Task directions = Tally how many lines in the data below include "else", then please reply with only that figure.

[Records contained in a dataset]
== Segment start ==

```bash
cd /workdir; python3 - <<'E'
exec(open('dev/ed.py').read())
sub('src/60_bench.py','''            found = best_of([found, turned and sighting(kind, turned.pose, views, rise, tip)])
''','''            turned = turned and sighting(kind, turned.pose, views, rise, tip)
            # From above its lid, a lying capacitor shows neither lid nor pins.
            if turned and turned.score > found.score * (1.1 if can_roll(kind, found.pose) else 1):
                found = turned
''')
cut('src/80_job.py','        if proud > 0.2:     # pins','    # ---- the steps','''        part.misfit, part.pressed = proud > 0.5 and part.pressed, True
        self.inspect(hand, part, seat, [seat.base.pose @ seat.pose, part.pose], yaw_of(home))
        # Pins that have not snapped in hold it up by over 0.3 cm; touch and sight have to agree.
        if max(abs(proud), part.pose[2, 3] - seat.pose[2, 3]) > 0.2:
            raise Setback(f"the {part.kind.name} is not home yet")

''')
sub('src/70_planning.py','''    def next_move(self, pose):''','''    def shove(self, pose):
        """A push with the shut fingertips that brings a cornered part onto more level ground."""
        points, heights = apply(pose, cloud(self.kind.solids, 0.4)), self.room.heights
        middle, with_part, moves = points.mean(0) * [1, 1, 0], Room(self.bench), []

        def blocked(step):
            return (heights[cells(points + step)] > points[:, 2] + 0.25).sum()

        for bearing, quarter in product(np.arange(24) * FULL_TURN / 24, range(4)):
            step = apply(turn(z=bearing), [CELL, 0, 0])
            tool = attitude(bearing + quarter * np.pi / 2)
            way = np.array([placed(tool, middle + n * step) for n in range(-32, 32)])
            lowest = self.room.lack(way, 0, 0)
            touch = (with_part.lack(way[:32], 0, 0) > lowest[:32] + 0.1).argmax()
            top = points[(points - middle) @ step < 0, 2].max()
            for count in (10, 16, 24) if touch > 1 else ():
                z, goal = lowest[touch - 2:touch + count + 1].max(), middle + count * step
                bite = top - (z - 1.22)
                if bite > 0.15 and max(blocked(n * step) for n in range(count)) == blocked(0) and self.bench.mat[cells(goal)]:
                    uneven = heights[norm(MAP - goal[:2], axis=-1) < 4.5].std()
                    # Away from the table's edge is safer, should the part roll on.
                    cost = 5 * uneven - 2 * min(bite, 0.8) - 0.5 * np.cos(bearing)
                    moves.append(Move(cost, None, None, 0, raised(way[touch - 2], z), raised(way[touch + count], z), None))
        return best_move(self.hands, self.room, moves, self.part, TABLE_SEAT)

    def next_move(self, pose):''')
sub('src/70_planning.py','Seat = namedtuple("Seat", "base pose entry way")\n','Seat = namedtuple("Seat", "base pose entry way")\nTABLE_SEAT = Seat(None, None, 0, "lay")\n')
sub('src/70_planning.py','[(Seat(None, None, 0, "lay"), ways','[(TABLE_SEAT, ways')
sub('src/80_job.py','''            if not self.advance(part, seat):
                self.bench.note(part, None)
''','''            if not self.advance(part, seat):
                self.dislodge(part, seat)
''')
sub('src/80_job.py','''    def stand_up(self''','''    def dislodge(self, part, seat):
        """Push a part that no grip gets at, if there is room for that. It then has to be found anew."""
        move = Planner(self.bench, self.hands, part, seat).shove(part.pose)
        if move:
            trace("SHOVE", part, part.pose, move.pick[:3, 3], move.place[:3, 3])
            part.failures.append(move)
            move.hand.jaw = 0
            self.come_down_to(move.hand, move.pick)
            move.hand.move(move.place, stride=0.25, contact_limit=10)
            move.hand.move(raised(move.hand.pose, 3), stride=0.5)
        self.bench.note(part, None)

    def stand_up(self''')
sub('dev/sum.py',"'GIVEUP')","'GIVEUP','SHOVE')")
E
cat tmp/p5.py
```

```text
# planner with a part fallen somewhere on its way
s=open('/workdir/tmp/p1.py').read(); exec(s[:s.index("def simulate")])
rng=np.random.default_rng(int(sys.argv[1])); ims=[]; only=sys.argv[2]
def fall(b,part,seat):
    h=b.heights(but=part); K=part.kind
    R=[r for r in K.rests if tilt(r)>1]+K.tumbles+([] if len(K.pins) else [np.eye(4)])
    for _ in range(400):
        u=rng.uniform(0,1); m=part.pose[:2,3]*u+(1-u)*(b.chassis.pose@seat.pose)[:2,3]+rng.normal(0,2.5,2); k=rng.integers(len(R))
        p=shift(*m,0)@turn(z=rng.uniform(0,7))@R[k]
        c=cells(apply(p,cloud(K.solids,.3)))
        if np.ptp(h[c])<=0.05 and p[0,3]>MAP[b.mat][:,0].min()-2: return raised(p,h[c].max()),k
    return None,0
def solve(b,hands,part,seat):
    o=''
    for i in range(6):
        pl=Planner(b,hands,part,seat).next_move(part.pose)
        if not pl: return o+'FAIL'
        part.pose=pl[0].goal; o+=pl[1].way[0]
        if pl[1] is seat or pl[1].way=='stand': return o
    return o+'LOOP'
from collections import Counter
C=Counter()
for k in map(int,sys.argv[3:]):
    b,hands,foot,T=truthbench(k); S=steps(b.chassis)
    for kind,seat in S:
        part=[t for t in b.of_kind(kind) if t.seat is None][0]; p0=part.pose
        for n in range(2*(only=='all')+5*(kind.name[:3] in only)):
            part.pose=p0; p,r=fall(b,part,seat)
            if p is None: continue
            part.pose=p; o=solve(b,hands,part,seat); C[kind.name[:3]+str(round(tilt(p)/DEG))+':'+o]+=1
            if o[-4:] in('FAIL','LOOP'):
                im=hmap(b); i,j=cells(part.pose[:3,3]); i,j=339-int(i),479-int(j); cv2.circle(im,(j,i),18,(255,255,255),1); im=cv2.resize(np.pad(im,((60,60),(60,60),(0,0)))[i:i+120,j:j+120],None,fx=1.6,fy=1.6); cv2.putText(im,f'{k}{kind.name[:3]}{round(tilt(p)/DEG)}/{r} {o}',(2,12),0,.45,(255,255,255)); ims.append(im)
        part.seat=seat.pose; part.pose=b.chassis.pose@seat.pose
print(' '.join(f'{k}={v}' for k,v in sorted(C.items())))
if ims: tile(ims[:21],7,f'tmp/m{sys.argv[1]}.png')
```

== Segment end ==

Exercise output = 3